In response to concerns regarding the safety of FR chemicals, Congress, in the fiscal year 1999 appropriations report for CPSC, requested that the National Research Council conduct an independent study of the health risks to consumers posed by exposure to FR chemicals that are likely to be used in residential upholstered furniture to meet a CPSC standard. The National Research Council assigned the project to the Committee on Toxicology (COT) of the Commission on Life Sciences' Board on Environmental Studies and Toxicology. COT convened the Subcommittee on Flame-Retardant Chemicals, which prepared this report. Subcommittee members were chosen for their recognized expertise in toxicology, pharmacology, epidemiology, chemistry, exposure assessment, risk assessment, and biostatistics.
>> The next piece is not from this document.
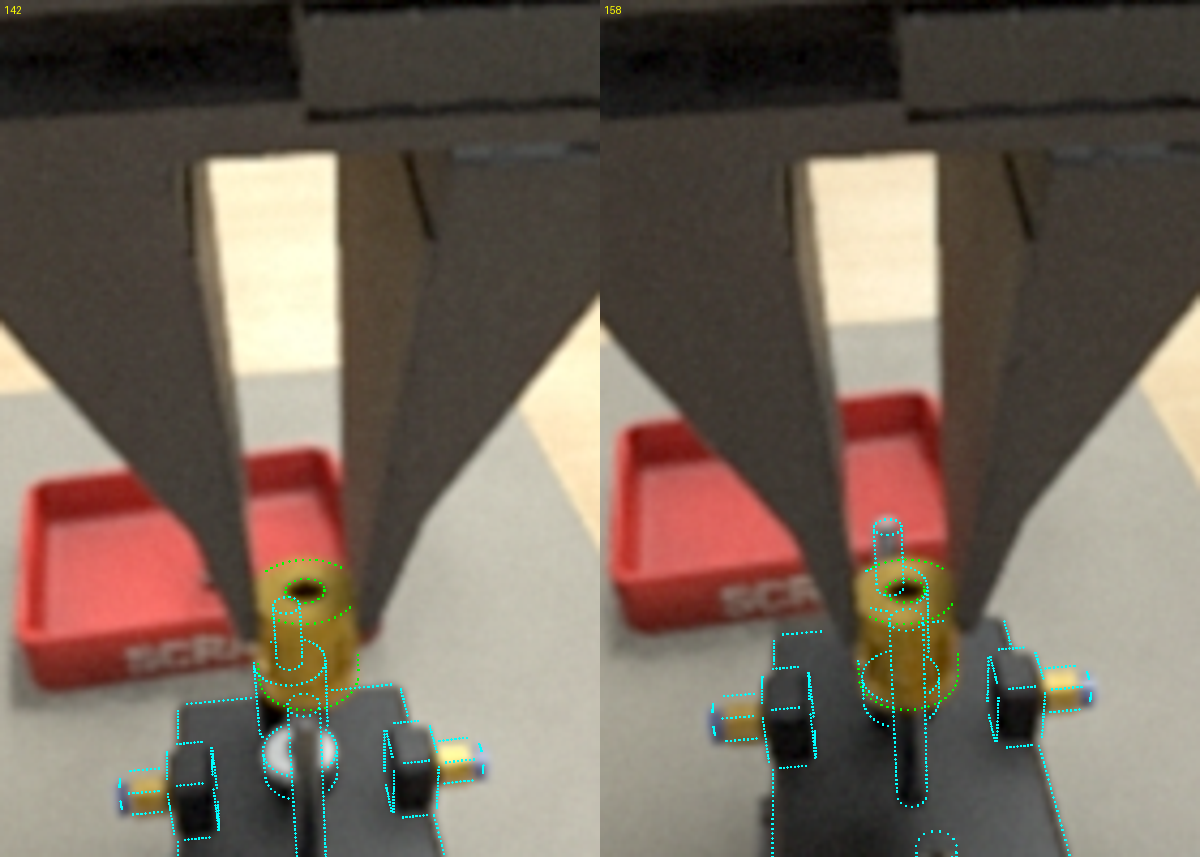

Toxicological Risks of Selected Flame-Retardant Chemicals is organized into 18 chapters and two appendices. Chapter 2 describes the risk assessment process used by the subcommittee in determining the risk associated with potential exposure to the various FR chemicals. Chapter 3 describes the method the subcommittee used to measure and estimate the intensity, frequency, extent, and duration of human exposure to FR chemicals. Chapters 4-19 provide the subcommittee's review and assessment of health risks posed by exposure to each of the 16 FR chemicals. Data gaps and research needs are provided at the end of these chapters.